Bitcoin

Nigeria urges adoption of European-inspired cryptocurrency regulations

Nigeria’s cryptocurrency community has praised Europe’s Markets in Cryptocurrency Asset Regulations (MiCA) stablecoin rules as a positive development, saying it is important for jurisdictions to prioritize interests associated with cryptocurrency projects to protect local currencies.
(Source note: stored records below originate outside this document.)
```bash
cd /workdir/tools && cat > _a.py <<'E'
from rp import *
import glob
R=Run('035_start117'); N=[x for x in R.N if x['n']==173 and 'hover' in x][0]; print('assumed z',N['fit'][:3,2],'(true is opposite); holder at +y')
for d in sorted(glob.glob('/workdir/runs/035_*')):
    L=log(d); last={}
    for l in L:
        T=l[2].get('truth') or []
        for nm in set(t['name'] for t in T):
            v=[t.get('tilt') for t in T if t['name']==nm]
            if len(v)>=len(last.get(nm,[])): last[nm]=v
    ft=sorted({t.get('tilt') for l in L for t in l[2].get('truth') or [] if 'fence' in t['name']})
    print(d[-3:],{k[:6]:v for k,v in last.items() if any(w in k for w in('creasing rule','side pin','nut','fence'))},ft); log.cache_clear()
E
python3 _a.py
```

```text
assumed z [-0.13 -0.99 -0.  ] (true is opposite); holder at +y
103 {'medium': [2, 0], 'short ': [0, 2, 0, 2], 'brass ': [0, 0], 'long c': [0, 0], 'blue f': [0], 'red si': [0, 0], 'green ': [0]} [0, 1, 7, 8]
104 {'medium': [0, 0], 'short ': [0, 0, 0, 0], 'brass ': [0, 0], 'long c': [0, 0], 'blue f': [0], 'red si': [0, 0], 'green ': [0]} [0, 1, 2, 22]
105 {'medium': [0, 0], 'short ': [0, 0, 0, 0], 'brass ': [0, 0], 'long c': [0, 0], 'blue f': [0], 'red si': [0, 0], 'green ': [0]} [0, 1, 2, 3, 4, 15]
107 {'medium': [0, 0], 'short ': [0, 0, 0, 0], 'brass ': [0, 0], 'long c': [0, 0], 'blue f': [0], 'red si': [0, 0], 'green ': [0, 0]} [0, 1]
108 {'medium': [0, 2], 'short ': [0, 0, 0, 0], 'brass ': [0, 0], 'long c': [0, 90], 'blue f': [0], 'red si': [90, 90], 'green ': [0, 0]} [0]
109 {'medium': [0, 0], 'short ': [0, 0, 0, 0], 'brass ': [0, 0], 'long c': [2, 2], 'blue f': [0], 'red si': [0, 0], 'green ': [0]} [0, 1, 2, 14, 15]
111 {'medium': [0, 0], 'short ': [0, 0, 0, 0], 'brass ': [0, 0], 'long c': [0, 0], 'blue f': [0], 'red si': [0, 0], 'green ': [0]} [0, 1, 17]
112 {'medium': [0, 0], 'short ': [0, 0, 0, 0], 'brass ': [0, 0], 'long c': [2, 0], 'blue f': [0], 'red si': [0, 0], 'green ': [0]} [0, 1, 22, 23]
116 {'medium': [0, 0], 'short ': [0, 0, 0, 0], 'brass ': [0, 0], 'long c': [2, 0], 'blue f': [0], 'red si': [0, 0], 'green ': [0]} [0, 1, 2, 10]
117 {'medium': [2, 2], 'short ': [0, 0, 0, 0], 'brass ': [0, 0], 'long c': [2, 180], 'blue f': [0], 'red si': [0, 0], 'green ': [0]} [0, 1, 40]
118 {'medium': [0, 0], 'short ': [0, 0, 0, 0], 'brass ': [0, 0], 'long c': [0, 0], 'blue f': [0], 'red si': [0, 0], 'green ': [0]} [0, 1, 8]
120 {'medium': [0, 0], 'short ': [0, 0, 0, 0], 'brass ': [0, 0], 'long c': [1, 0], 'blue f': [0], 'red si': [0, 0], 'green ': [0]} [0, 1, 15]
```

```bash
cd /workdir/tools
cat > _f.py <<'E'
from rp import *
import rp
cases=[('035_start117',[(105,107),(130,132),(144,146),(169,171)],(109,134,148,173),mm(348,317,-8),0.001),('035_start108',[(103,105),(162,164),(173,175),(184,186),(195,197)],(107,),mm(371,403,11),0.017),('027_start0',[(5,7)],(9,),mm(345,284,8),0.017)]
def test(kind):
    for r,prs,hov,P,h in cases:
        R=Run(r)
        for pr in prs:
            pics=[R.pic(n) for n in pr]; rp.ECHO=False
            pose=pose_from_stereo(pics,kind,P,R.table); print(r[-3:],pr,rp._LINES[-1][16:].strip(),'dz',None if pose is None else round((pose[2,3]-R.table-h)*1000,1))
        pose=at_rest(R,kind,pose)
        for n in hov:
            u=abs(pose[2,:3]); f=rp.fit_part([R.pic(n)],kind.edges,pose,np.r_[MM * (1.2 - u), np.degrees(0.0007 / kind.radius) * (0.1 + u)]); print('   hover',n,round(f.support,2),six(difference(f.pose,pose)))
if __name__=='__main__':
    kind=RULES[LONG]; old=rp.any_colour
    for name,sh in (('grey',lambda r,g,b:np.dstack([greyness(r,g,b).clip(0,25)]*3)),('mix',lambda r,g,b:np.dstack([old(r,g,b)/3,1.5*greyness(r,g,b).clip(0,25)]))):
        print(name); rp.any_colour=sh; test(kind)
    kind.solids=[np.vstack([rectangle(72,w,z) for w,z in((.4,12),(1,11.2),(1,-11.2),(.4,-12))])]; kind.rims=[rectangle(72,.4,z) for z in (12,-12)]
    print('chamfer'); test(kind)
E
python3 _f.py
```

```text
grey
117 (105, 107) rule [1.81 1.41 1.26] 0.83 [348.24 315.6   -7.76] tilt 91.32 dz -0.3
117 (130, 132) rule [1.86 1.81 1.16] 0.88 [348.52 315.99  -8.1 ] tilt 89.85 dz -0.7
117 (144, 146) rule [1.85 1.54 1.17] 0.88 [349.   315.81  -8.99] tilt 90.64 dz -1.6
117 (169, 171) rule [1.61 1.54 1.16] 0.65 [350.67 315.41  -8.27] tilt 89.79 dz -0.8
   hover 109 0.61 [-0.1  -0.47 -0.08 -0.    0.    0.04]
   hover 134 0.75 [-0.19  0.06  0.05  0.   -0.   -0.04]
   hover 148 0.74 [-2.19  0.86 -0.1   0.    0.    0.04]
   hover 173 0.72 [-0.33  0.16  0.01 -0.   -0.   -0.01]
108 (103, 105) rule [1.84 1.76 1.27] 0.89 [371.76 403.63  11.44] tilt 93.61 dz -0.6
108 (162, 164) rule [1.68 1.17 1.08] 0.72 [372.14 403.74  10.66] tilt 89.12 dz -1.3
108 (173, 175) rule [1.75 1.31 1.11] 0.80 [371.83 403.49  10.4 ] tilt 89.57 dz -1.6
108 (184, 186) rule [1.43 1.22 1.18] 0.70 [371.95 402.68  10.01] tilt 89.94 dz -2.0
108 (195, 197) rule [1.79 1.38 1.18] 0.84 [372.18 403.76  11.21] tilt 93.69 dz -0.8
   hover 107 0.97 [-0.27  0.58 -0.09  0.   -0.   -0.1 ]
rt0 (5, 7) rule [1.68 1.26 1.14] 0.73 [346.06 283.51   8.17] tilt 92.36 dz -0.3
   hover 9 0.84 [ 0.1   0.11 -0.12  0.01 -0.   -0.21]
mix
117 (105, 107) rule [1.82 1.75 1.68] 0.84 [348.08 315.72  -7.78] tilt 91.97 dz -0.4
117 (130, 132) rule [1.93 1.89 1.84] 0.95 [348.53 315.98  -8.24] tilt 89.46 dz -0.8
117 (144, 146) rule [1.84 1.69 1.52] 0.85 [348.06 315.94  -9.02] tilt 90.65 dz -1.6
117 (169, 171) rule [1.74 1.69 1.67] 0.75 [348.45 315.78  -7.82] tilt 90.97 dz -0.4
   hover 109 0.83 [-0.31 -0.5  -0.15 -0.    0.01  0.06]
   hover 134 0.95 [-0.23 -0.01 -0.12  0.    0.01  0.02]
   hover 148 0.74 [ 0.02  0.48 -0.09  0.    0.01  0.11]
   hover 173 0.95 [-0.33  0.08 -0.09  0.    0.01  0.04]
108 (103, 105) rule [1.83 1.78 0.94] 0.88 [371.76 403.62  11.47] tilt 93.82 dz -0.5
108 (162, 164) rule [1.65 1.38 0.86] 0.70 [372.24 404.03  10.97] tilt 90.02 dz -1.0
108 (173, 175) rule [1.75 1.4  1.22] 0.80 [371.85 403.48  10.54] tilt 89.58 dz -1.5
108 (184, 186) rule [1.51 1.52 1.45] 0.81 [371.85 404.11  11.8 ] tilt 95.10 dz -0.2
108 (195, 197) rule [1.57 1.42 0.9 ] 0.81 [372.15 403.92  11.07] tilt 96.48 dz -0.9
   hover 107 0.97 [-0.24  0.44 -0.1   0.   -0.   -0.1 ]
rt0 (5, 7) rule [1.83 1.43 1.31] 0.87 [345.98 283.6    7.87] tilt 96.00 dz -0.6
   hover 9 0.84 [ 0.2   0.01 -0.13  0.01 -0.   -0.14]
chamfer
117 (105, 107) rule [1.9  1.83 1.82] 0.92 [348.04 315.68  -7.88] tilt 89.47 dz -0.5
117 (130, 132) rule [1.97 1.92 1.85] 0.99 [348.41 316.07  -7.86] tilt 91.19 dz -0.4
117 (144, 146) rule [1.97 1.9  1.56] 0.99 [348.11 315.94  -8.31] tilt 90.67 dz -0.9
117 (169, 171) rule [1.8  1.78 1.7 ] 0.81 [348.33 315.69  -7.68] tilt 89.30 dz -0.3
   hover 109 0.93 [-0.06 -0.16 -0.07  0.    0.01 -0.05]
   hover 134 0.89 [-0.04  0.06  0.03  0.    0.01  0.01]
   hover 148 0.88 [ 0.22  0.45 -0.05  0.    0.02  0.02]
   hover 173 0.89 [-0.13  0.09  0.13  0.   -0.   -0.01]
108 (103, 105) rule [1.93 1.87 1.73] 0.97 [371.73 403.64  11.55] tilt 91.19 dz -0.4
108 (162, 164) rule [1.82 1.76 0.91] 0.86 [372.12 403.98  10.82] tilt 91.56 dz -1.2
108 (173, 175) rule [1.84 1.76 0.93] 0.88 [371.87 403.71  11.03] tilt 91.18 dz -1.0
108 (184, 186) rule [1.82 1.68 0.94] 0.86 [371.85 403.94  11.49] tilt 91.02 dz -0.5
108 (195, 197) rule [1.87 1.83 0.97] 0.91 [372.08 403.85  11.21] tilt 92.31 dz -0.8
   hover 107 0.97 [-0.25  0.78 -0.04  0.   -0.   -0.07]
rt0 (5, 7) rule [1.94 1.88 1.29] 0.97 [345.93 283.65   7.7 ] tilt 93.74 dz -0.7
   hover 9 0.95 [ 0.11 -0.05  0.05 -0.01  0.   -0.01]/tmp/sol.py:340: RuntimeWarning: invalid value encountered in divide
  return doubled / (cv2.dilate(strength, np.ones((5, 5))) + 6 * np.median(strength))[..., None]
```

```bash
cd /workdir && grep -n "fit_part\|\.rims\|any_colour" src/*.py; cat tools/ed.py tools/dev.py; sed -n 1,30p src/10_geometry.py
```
In an interview with Cointelegraph, Nigerian data and policy analyst Obinna Uzoize shared his thoughts on what the Economic Community of West African States (ECOWAS) can learn from Europe’s MiCA. He highlighted the numerous benefits that ECOWAS’ crypto regulatory framework would bring to member states.

MiCA’s Stablecoin System

Uzoije pointed out that stablecoins are currently the most prominent use case for crypto assets. According to him, Africa in particular has more transactions using stablecoins than any other digital asset.

In this context, MiCA’s “Stablecoin Regime”, which comes into effect on June 30, will be a significant milestone for crypto asset regulation in Europe and potentially beyond.

Without a transition period, the regulation will require issuers and other entities to obtain a MiCA license to publicly offer or trade asset-referenced tokens (ARTs) or electronic money tokens (EMTs) within the European Union.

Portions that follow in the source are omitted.